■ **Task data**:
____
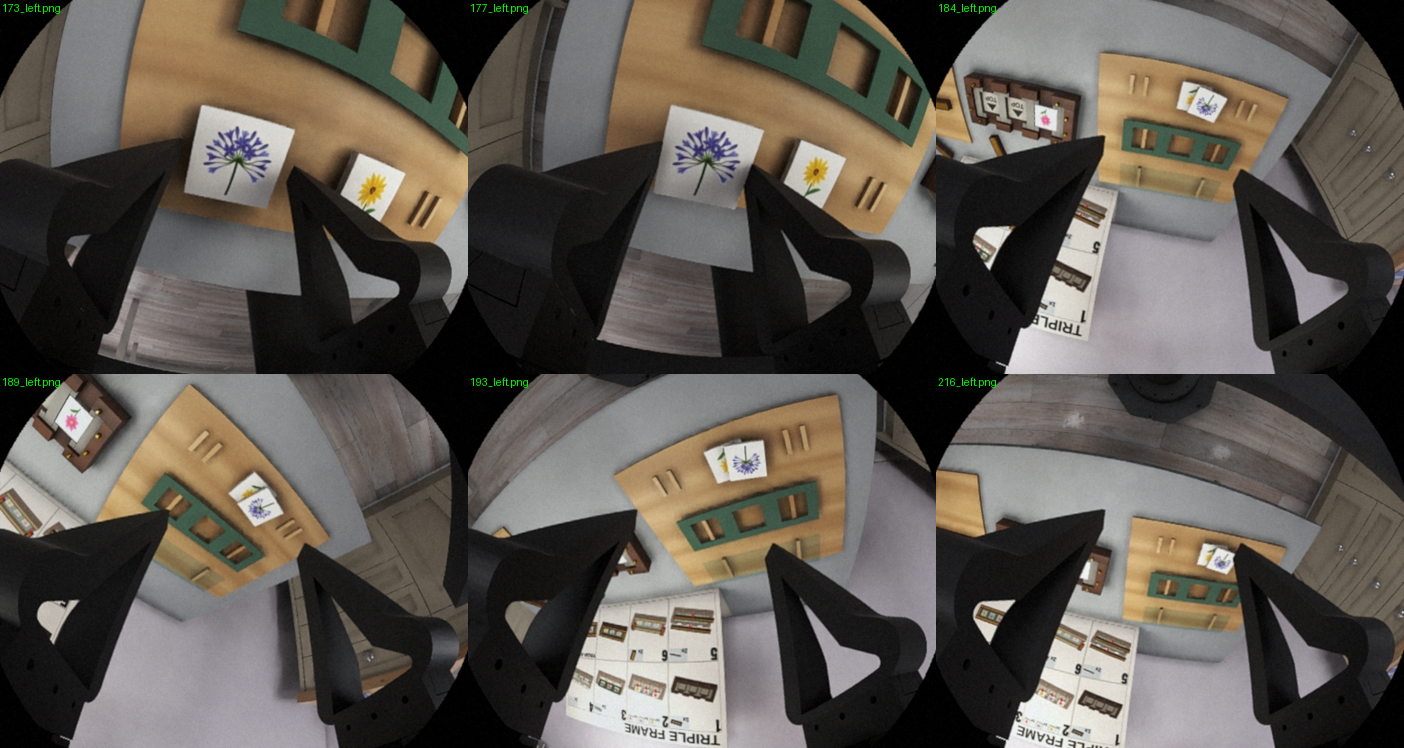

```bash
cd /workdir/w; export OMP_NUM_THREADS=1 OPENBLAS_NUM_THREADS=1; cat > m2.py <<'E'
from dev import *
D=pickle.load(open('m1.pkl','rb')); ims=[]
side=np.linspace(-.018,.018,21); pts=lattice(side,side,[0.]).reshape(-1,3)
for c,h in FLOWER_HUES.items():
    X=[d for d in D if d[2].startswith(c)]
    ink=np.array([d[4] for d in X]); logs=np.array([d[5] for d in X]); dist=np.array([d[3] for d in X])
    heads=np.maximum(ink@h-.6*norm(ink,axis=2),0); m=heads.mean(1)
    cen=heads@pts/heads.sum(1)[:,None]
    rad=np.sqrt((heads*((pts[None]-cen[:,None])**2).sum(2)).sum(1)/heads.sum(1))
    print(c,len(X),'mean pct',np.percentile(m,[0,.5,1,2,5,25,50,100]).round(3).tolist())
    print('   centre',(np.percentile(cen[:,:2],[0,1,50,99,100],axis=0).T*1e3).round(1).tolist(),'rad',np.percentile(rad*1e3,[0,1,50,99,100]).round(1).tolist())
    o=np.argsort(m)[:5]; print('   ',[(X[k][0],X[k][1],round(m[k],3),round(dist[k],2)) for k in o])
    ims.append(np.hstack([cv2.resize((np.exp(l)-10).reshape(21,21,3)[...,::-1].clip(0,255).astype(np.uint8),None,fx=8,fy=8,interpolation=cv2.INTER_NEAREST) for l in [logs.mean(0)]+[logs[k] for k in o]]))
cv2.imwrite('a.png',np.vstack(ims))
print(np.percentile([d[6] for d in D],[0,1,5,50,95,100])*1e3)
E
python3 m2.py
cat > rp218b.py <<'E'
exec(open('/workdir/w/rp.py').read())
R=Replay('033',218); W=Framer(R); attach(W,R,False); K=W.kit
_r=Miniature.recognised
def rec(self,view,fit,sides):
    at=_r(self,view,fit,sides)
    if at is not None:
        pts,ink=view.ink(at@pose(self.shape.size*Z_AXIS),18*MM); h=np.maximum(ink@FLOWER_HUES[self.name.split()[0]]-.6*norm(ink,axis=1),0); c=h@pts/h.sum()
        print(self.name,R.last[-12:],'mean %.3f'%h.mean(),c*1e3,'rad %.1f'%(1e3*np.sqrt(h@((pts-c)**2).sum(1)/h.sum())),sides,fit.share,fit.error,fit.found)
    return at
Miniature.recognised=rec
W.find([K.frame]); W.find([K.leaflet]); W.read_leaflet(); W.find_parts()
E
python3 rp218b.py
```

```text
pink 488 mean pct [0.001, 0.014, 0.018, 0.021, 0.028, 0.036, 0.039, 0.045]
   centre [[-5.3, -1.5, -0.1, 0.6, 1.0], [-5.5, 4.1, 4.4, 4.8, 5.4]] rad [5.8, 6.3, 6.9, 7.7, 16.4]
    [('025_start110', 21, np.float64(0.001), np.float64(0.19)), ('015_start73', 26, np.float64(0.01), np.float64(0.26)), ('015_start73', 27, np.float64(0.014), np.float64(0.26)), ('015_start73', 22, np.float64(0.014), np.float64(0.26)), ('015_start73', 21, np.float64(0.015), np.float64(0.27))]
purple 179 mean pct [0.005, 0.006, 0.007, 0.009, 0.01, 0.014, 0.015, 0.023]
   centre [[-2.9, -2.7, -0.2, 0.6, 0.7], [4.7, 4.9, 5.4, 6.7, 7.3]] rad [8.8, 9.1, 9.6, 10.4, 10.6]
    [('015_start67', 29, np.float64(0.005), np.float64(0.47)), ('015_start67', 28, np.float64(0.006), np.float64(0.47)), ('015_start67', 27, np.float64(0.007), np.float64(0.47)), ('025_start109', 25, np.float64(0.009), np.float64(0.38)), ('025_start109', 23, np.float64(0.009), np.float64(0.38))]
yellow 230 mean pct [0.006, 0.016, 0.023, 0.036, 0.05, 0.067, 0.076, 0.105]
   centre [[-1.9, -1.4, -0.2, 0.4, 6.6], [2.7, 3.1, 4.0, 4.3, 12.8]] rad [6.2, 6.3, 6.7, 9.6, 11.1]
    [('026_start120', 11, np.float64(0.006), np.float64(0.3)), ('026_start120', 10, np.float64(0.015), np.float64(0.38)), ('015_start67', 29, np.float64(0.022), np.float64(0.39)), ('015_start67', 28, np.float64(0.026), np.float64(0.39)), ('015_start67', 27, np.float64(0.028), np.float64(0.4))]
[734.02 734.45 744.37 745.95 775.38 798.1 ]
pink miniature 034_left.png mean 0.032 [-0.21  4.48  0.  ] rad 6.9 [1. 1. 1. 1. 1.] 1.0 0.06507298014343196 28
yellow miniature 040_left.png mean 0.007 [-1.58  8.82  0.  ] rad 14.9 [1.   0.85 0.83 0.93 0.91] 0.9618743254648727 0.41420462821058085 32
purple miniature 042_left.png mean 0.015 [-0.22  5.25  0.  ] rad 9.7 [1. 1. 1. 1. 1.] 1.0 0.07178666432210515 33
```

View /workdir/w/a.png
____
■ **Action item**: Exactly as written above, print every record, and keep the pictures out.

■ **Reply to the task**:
```bash
cd /workdir/w; export OMP_NUM_THREADS=1 OPENBLAS_NUM_THREADS=1; cat > m2.py <<'E'
from dev import *
D=pickle.load(open('m1.pkl','rb')); ims=[]
side=np.linspace(-.018,.018,21); pts=lattice(side,side,[0.]).reshape(-1,3)
for c,h in FLOWER_HUES.items():
    X=[d for d in D if d[2].startswith(c)]
    ink=np.array([d[4] for d in X]); logs=np.array([d[5] for d in X]); dist=np.array([d[3] for d in X])
    heads=np.maximum(ink@h-.6*norm(ink,axis=2),0); m=heads.mean(1)
    cen=heads@pts/heads.sum(1)[:,None]
    rad=np.sqrt((heads*((pts[None]-cen[:,None])**2).sum(2)).sum(1)/heads.sum(1))
    print(c,len(X),'mean pct',np.percentile(m,[0,.5,1,2,5,25,50,100]).round(3).tolist())
    print('   centre',(np.percentile(cen[:,:2],[0,1,50,99,100],axis=0).T*1e3).round(1).tolist(),'rad',np.percentile(rad*1e3,[0,1,50,99,100]).round(1).tolist())
    o=np.argsort(m)[:5]; print('   ',[(X[k][0],X[k][1],round(m[k],3),round(dist[k],2)) for k in o])
    ims.append(np.hstack([cv2.resize((np.exp(l)-10).reshape(21,21,3)[...,::-1].clip(0,255).astype(np.uint8),None,fx=8,fy=8,interpolation=cv2.INTER_NEAREST) for l in [logs.mean(0)]+[logs[k] for k in o]]))
cv2.imwrite('a.png',np.vstack(ims))
print(np.percentile([d[6] for d in D],[0,1,5,50,95,100])*1e3)
E
python3 m2.py
cat > rp218b.py <<'E'
exec(open('/workdir/w/rp.py').read())
R=Replay('033',218); W=Framer(R); attach(W,R,False); K=W.kit
_r=Miniature.recognised
def rec(self,view,fit,sides):
    at=_r(self,view,fit,sides)
    if at is not None:
        pts,ink=view.ink(at@pose(self.shape.size*Z_AXIS),18*MM); h=np.maximum(ink@FLOWER_HUES[self.name.split()[0]]-.6*norm(ink,axis=1),0); c=h@pts/h.sum()
        print(self.name,R.last[-12:],'mean %.3f'%h.mean(),c*1e3,'rad %.1f'%(1e3*np.sqrt(h@((pts-c)**2).sum(1)/h.sum())),sides,fit.share,fit.error,fit.found)
    return at
Miniature.recognised=rec
W.find([K.frame]); W.find([K.leaflet]); W.read_leaflet(); W.find_parts()
E
python3 rp218b.py
```

```text
pink 488 mean pct [0.001, 0.014, 0.018, 0.021, 0.028, 0.036, 0.039, 0.045]
   centre [[-5.3, -1.5, -0.1, 0.6, 1.0], [-5.5, 4.1, 4.4, 4.8, 5.4]] rad [5.8, 6.3, 6.9, 7.7, 16.4]
    [('025_start110', 21, np.float64(0.001), np.float64(0.19)), ('015_start73', 26, np.float64(0.01), np.float64(0.26)), ('015_start73', 27, np.float64(0.014), np.float64(0.26)), ('015_start73', 22, np.float64(0.014), np.float64(0.26)), ('015_start73', 21, np.float64(0.015), np.float64(0.27))]
purple 179 mean pct [0.005, 0.006, 0.007, 0.009, 0.01, 0.014, 0.015, 0.023]
   centre [[-2.9, -2.7, -0.2, 0.6, 0.7], [4.7, 4.9, 5.4, 6.7, 7.3]] rad [8.8, 9.1, 9.6, 10.4, 10.6]
    [('015_start67', 29, np.float64(0.005), np.float64(0.47)), ('015_start67', 28, np.float64(0.006), np.float64(0.47)), ('015_start67', 27, np.float64(0.007), np.float64(0.47)), ('025_start109', 25, np.float64(0.009), np.float64(0.38)), ('025_start109', 23, np.float64(0.009), np.float64(0.38))]
yellow 230 mean pct [0.006, 0.016, 0.023, 0.036, 0.05, 0.067, 0.076, 0.105]
   centre [[-1.9, -1.4, -0.2, 0.4, 6.6], [2.7, 3.1, 4.0, 4.3, 12.8]] rad [6.2, 6.3, 6.7, 9.6, 11.1]
    [('026_start120', 11, np.float64(0.006), np.float64(0.3)), ('026_start120', 10, np.float64(0.015), np.float64(0.38)), ('015_start67', 29, np.float64(0.022), np.float64(0.39)), ('015_start67', 28, np.float64(0.026), np.float64(0.39)), ('015_start67', 27, np.float64(0.028), np.float64(0.4))]
[734.02 734.45 744.37 745.95 775.38 798.1 ]
pink miniature 034_left.png mean 0.032 [-0.21  4.48  0.  ] rad 6.9 [1. 1. 1. 1. 1.] 1.0 0.06507298014343196 28
yellow miniature 040_left.png mean 0.007 [-1.58  8.82  0.  ] rad 14.9 [1.   0.85 0.83 0.93 0.91] 0.9618743254648727 0.41420462821058085 32
purple miniature 042_left.png mean 0.015 [-0.22  5.25  0.  ] rad 9.7 [1. 1. 1. 1. 1.] 1.0 0.07178666432210515 33
```

View /workdir/w/a.png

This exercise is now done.